Keil: Health is the IE's only growing sector
Lowe Institute: The Inland Empire added 14,700 nonfarm jobs over the 12 months ending January 2026 — close to 1 percent growth, but a misleading headline number. Health alone added 27,000 jobs; every other sector combined lost roughly 12,000. Construction was the biggest loser at -5,500, followed by Professional and Business Services at -3,750. The seasonally adjusted unemployment rate actually fell 0.1 percentage points to 5.4 percent from December, though the decline came from a shrinking labor force outpacing a shrinking employment count.
Chief Economist Manfred Keil frames the structural problem with a metaphor he introduced at the February State of the Region conference: the IE economy is "a house with a view sitting on three stilts." The three stilts — Health, Local Government (public education), and Logistics — together account for roughly half of regional employment. Logistics has been in a freight recession since mid-2022. Annual data revisions just released cut Local Government employment estimates by nearly 20,000 jobs for December 2025 alone, removing what had been assumed to be the second growth pillar. That leaves Health.

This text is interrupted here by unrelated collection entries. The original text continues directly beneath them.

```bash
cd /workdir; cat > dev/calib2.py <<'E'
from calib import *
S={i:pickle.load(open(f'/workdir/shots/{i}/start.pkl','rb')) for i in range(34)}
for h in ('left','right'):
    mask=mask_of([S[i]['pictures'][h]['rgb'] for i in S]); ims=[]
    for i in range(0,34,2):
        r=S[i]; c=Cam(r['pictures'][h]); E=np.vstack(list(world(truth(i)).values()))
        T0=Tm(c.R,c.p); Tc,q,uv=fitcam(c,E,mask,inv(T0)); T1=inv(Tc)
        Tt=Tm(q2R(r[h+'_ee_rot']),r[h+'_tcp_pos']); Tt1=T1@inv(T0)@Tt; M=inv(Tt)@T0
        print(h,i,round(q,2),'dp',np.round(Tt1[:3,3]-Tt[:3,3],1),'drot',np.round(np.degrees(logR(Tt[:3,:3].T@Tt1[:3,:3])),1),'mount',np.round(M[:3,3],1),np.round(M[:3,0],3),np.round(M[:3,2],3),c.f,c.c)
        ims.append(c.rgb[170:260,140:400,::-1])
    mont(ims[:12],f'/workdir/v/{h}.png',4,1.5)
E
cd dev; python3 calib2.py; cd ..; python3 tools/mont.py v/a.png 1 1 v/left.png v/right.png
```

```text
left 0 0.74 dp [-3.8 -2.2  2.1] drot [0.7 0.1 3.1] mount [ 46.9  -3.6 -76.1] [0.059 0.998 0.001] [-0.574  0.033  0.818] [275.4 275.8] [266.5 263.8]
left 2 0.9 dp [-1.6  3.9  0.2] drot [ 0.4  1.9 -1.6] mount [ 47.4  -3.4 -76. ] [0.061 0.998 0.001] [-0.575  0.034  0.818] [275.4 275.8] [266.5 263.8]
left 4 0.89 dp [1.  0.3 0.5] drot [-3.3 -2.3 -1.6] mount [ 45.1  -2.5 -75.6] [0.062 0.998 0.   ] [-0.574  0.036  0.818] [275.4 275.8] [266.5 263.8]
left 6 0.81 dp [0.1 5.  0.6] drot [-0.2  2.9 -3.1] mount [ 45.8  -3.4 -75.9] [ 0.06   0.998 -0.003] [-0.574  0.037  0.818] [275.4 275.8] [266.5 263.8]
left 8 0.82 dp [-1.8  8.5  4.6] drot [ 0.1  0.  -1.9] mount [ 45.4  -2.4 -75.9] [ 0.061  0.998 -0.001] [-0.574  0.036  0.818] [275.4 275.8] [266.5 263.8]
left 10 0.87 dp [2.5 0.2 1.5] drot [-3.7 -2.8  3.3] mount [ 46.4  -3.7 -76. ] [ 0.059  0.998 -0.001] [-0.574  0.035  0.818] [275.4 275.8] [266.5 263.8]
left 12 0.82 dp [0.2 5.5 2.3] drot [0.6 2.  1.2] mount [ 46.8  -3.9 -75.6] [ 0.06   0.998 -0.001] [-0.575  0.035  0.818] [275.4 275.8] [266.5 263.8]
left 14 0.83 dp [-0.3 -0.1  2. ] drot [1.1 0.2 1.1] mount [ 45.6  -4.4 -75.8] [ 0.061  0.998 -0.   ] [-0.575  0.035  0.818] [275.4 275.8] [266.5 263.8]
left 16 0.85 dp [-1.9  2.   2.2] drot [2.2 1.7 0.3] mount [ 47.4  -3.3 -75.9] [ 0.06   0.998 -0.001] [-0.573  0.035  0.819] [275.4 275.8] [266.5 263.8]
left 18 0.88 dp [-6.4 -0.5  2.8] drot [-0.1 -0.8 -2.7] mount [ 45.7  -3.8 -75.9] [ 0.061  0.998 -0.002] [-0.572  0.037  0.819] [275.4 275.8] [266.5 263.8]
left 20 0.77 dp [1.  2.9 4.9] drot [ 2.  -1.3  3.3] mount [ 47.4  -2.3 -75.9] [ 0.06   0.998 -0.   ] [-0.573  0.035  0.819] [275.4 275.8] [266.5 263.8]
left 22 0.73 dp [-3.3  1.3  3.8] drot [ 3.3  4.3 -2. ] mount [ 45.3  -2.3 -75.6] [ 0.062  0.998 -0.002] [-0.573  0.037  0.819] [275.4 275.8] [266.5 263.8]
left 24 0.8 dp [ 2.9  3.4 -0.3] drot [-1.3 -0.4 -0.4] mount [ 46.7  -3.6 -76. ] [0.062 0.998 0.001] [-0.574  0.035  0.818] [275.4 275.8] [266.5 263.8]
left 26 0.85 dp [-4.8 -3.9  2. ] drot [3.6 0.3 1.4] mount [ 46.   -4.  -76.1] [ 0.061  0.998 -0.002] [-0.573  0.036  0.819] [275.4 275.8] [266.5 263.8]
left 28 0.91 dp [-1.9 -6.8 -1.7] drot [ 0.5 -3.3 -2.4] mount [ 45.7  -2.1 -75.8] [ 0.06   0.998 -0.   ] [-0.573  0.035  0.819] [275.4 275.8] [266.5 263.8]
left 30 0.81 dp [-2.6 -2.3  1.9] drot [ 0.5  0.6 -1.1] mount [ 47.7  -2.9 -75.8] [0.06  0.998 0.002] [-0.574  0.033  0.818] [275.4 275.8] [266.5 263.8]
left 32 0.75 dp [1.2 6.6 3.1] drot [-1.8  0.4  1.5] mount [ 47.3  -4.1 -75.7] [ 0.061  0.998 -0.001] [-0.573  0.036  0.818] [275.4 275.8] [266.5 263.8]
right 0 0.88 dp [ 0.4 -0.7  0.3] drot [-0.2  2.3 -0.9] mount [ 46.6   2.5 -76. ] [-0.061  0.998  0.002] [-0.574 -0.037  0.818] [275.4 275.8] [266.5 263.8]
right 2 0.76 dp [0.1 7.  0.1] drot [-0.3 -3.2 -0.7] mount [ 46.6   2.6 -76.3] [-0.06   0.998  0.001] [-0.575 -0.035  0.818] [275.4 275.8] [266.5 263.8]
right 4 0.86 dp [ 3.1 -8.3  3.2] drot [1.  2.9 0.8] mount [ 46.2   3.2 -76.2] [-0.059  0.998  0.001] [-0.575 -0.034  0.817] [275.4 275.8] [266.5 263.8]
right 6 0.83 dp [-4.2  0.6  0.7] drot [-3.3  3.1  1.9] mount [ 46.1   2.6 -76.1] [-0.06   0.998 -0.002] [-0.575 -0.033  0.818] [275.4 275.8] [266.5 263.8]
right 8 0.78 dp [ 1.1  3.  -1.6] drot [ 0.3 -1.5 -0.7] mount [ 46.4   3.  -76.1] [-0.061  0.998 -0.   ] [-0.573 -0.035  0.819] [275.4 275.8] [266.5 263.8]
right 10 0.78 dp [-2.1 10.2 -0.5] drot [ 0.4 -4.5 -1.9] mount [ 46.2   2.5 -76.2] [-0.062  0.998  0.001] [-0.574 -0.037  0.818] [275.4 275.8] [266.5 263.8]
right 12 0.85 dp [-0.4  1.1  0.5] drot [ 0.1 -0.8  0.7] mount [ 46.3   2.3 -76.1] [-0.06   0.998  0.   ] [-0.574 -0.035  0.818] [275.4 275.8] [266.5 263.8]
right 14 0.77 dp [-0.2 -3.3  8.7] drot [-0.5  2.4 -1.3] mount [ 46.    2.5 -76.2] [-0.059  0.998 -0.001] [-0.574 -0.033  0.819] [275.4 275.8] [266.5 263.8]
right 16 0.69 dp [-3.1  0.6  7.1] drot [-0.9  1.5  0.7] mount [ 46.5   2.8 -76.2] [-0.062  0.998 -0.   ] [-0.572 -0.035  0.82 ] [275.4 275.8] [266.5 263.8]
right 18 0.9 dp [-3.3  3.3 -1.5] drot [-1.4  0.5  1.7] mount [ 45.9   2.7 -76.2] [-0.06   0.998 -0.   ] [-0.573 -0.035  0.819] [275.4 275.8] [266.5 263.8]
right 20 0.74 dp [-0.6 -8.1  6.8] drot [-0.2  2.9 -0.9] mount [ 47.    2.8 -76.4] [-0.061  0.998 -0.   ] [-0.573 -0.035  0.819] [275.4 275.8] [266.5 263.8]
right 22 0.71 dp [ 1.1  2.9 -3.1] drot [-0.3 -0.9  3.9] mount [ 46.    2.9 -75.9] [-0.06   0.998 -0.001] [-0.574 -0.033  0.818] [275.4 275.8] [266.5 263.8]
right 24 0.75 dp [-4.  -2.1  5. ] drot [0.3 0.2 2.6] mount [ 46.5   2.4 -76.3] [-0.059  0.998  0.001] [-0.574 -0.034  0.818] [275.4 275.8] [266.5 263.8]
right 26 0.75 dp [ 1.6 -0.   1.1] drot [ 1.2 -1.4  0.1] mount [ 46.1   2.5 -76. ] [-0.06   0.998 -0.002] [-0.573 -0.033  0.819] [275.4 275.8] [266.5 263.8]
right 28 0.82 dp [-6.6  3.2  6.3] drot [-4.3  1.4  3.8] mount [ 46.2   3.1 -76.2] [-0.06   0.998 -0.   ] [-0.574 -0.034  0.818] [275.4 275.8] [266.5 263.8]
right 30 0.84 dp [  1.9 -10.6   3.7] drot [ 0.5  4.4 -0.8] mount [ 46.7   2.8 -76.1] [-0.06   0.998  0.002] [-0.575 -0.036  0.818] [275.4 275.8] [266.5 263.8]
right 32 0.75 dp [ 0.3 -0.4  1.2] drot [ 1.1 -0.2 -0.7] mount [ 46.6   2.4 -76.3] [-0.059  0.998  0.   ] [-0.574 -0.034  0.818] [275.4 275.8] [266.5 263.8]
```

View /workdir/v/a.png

Keil warns that if federal cuts to MediCal payments are not offset by state action, the IE should expect a full-blown employment recession in 2026. The Federal Reserve is unlikely to cut rates more than once for the rest of the year given gas prices and the Iran war's impact on inflation, so construction and durable consumption will not get a stimulus boost. Lack of diversification, Keil notes, is the structural problem — the same kind of single-sector dependence that hit aerospace in the 1990s and housing in 2008.